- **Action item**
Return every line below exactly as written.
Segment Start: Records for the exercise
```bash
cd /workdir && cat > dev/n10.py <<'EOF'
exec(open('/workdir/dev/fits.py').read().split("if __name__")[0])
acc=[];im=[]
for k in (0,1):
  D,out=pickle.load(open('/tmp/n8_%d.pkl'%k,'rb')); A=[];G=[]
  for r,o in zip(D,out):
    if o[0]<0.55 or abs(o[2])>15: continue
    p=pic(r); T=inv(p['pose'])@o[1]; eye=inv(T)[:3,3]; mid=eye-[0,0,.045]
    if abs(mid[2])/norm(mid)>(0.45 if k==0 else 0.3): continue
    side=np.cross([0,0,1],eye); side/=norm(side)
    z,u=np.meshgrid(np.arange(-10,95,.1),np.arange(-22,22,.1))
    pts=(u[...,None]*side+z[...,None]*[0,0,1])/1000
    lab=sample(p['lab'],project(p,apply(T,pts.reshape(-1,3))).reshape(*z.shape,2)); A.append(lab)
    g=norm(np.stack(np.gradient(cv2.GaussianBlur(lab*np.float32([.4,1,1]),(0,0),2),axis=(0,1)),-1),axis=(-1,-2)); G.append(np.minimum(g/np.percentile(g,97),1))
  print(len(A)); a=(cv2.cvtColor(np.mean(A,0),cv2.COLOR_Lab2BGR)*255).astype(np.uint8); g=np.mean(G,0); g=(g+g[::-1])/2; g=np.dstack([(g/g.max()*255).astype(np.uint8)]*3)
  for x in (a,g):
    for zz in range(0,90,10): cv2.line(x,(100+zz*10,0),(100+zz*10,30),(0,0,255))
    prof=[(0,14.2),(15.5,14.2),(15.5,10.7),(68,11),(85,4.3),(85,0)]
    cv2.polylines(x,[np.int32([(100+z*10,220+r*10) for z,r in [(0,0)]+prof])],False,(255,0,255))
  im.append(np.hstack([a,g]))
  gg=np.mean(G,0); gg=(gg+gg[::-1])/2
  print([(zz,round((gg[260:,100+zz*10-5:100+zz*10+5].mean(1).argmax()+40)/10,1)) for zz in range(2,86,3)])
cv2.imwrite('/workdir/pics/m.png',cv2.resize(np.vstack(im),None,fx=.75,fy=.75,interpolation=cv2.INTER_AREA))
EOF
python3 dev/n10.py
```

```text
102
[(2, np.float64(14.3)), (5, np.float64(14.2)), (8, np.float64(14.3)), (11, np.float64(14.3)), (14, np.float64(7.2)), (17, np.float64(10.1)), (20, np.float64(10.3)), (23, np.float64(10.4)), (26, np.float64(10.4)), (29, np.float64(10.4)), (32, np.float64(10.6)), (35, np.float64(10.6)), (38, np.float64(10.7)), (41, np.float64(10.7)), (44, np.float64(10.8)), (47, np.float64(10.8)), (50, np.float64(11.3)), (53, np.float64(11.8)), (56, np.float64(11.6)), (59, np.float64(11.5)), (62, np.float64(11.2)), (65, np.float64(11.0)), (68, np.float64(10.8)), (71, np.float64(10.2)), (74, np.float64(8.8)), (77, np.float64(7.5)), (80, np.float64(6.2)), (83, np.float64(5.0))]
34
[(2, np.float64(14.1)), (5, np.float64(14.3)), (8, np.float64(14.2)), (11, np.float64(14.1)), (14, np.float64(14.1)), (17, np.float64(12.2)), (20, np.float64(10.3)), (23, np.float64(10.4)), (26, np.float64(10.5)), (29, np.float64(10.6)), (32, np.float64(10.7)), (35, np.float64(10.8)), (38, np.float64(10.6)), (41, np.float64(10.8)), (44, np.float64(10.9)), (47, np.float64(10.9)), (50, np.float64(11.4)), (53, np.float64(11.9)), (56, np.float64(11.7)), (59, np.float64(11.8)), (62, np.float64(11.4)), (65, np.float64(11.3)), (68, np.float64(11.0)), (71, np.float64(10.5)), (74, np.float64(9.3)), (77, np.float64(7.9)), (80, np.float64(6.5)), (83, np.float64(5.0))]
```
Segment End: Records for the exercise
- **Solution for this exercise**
```bash
cd /workdir && cat > dev/n10.py <<'EOF'
exec(open('/workdir/dev/fits.py').read().split("if __name__")[0])
acc=[];im=[]
for k in (0,1):
  D,out=pickle.load(open('/tmp/n8_%d.pkl'%k,'rb')); A=[];G=[]
  for r,o in zip(D,out):
    if o[0]<0.55 or abs(o[2])>15: continue
    p=pic(r); T=inv(p['pose'])@o[1]; eye=inv(T)[:3,3]; mid=eye-[0,0,.045]
    if abs(mid[2])/norm(mid)>(0.45 if k==0 else 0.3): continue
    side=np.cross([0,0,1],eye); side/=norm(side)
    z,u=np.meshgrid(np.arange(-10,95,.1),np.arange(-22,22,.1))
    pts=(u[...,None]*side+z[...,None]*[0,0,1])/1000
    lab=sample(p['lab'],project(p,apply(T,pts.reshape(-1,3))).reshape(*z.shape,2)); A.append(lab)
    g=norm(np.stack(np.gradient(cv2.GaussianBlur(lab*np.float32([.4,1,1]),(0,0),2),axis=(0,1)),-1),axis=(-1,-2)); G.append(np.minimum(g/np.percentile(g,97),1))
  print(len(A)); a=(cv2.cvtColor(np.mean(A,0),cv2.COLOR_Lab2BGR)*255).astype(np.uint8); g=np.mean(G,0); g=(g+g[::-1])/2; g=np.dstack([(g/g.max()*255).astype(np.uint8)]*3)
  for x in (a,g):
    for zz in range(0,90,10): cv2.line(x,(100+zz*10,0),(100+zz*10,30),(0,0,255))
    prof=[(0,14.2),(15.5,14.2),(15.5,10.7),(68,11),(85,4.3),(85,0)]
    cv2.polylines(x,[np.int32([(100+z*10,220+r*10) for z,r in [(0,0)]+prof])],False,(255,0,255))
  im.append(np.hstack([a,g]))
  gg=np.mean(G,0); gg=(gg+gg[::-1])/2
  print([(zz,round((gg[260:,100+zz*10-5:100+zz*10+5].mean(1).argmax()+40)/10,1)) for zz in range(2,86,3)])
cv2.imwrite('/workdir/pics/m.png',cv2.resize(np.vstack(im),None,fx=.75,fy=.75,interpolation=cv2.INTER_AREA))
EOF
python3 dev/n10.py
```

```text
102
[(2, np.float64(14.3)), (5, np.float64(14.2)), (8, np.float64(14.3)), (11, np.float64(14.3)), (14, np.float64(7.2)), (17, np.float64(10.1)), (20, np.float64(10.3)), (23, np.float64(10.4)), (26, np.float64(10.4)), (29, np.float64(10.4)), (32, np.float64(10.6)), (35, np.float64(10.6)), (38, np.float64(10.7)), (41, np.float64(10.7)), (44, np.float64(10.8)), (47, np.float64(10.8)), (50, np.float64(11.3)), (53, np.float64(11.8)), (56, np.float64(11.6)), (59, np.float64(11.5)), (62, np.float64(11.2)), (65, np.float64(11.0)), (68, np.float64(10.8)), (71, np.float64(10.2)), (74, np.float64(8.8)), (77, np.float64(7.5)), (80, np.float64(6.2)), (83, np.float64(5.0))]
34
[(2, np.float64(14.1)), (5, np.float64(14.3)), (8, np.float64(14.2)), (11, np.float64(14.1)), (14, np.float64(14.1)), (17, np.float64(12.2)), (20, np.float64(10.3)), (23, np.float64(10.4)), (26, np.float64(10.5)), (29, np.float64(10.6)), (32, np.float64(10.7)), (35, np.float64(10.8)), (38, np.float64(10.6)), (41, np.float64(10.8)), (44, np.float64(10.9)), (47, np.float64(10.9)), (50, np.float64(11.4)), (53, np.float64(11.9)), (56, np.float64(11.7)), (59, np.float64(11.8)), (62, np.float64(11.4)), (65, np.float64(11.3)), (68, np.float64(11.0)), (71, np.float64(10.5)), (74, np.float64(9.3)), (77, np.float64(7.9)), (80, np.float64(6.5)), (83, np.float64(5.0))]
```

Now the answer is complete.